L’intervista pubblicata su La Repubblica a cura di Matteo Pucciarelli

Pier Ferdinando Casini è stato il primo politico di peso ad arrivare in piazza Sempione. A differenza degli altri, però, non è andato nel retropalco, ha seguito i vari interventi tra il pubblico. Perché ha scelto questa piazza?
«Mi hanno invitato in tempi non sospetti, non ieri, e condividendo pienamente l’obiettivo della manifestazione, cioè chiedere la pace giusta, sono venuto. Ho sentito tante voci diverse dal palco ma concordo: non c’è pace vera senza giustizia».

Cosa pensa della manifestazione romana?
«Rispetto profondamente tutti coloro che chiedono la pace, ne colgo un anelito autentico di libertà e giustizia. Sono il primo ad aver paura della guerra ma non mi piacciono quelli che mettono una manifestazione contro l’altra, come qualcuno ha fatto a Roma».
Però anche in questa di Milano si sono dette cose anche pesanti rispetto alla piazza romana.
«Beh sì qualcuno ha ripetuto lo schema a parti inverse, quando parlano in tanti possono scappare dei toni fuori misura».
In un intervento un ragazzo ha detto che l’obiettivo è fermare la Russia, anche a costo di distruggerla.
«Una sciocchezza totale detta da un giovane delle scuole superiori, mi sembra che obiettivamente non sia stato quello il senso generale delle cose sentite».
Le due piazze sarebbero potute stare insieme?
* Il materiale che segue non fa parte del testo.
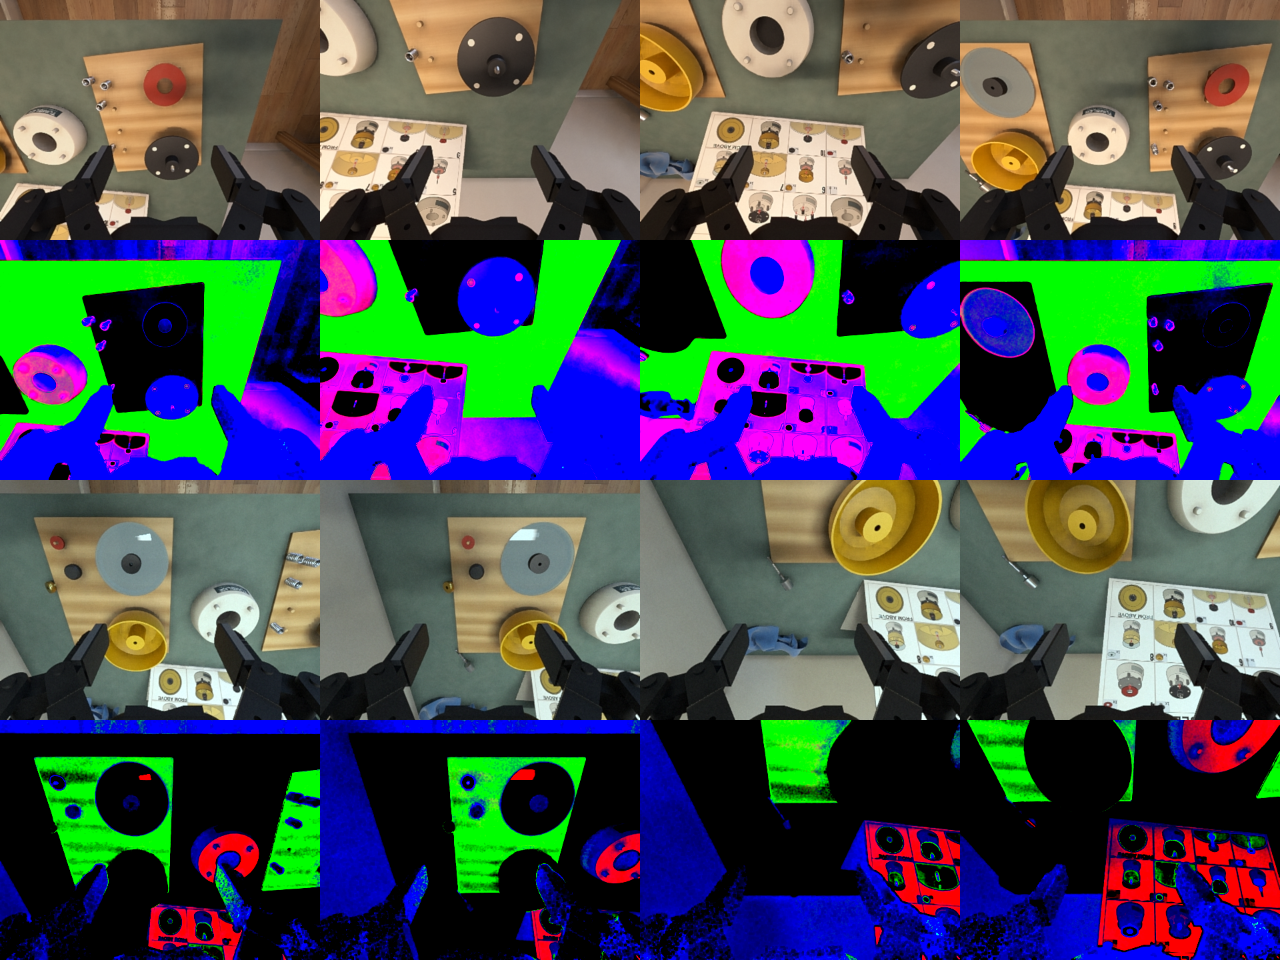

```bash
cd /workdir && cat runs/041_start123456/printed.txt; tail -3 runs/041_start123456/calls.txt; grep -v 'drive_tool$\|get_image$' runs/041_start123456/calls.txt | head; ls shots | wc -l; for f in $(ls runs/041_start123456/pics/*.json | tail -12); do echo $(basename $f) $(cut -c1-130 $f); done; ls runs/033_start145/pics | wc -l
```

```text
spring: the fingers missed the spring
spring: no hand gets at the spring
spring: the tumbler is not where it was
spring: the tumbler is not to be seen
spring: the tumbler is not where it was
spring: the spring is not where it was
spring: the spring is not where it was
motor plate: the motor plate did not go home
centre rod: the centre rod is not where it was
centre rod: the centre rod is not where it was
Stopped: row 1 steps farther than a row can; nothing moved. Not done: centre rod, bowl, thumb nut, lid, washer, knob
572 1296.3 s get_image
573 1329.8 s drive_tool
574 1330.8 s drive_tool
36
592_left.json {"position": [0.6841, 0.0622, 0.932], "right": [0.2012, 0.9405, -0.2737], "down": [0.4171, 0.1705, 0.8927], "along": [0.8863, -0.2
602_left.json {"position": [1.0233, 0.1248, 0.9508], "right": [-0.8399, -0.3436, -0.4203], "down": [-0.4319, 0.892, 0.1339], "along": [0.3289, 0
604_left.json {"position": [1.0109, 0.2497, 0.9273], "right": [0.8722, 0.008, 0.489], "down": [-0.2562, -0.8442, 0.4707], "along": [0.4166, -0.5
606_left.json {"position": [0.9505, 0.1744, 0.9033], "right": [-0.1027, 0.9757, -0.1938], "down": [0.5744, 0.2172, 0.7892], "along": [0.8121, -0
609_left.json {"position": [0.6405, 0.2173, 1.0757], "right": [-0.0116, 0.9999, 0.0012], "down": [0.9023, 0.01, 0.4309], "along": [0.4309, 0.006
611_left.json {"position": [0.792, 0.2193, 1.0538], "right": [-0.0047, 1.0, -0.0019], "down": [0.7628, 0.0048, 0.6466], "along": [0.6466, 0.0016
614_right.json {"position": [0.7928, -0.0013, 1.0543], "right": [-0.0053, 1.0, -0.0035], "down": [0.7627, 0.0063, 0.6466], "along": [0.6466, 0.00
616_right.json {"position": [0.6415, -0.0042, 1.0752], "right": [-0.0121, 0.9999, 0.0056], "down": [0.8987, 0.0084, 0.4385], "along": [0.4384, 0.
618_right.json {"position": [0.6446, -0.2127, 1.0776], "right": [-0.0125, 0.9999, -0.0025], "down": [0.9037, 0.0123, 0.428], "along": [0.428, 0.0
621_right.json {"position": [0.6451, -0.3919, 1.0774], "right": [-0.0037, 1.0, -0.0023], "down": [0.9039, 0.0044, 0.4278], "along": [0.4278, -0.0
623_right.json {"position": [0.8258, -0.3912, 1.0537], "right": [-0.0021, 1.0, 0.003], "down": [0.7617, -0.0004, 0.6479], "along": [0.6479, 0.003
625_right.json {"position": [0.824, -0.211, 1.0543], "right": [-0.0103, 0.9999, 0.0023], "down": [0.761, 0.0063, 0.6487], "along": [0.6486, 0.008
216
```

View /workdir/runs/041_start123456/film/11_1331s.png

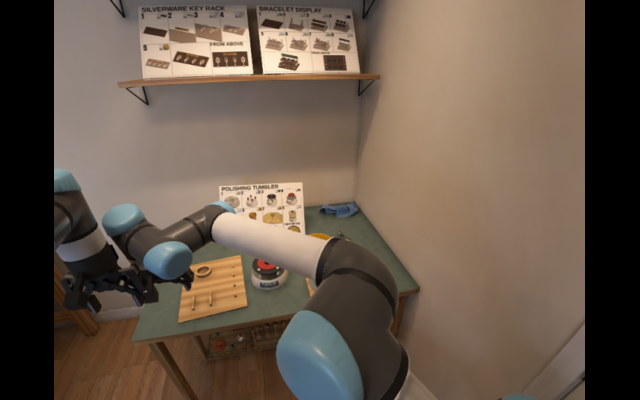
«Entrambe rappresentano l’Italia, non dobbiamo chiedere a tutti di avere la stessa sensibilità. Però sono in linea con ciò che il mio schieramento politico ha assunto in questi mesi, un quadro di responsabilità chiare dove non si confondono le vittime con gli aggressori e viceversa. Chiedo i negoziati ma il presupposto è che la Russia si ritiri dai territori occupati fuori dal diritto internazionale, diritto che è stato violato. Poi spero che l’obiettivo di pace significhi che i due popoli, al termine di un percorso, si prendano per mano e non coltivino l’inimicizia».
Alimentare il conflitto con altre armi non è un rischio?
«Quando la richiesta arriverà in Parlamento ne discuteremo con serietà e senza strumentalizzazioni. Finora i nostri aiuti militari hanno evitato che l’Ucraina venisse sopraffatta. Che il Parlamento non verrà espropriato di una decisione del genere è una ovvietà, ma è importante che ci siano una unità di intenti come avvenuto finora. Mi auguro che come in passato con FdI all’opposizione che votò a favore di un sostegno, in futuro possa avvenire lo stesso. E che nessuno voglia lucrare politicamente».
Si riferisce ai 5 Stelle?
«Certo non parlo del Pd che finora è stato coerente e questo può essergli costato caro. Non è un caso che il Pd era in piazza a Roma e in diversi qui a Milano».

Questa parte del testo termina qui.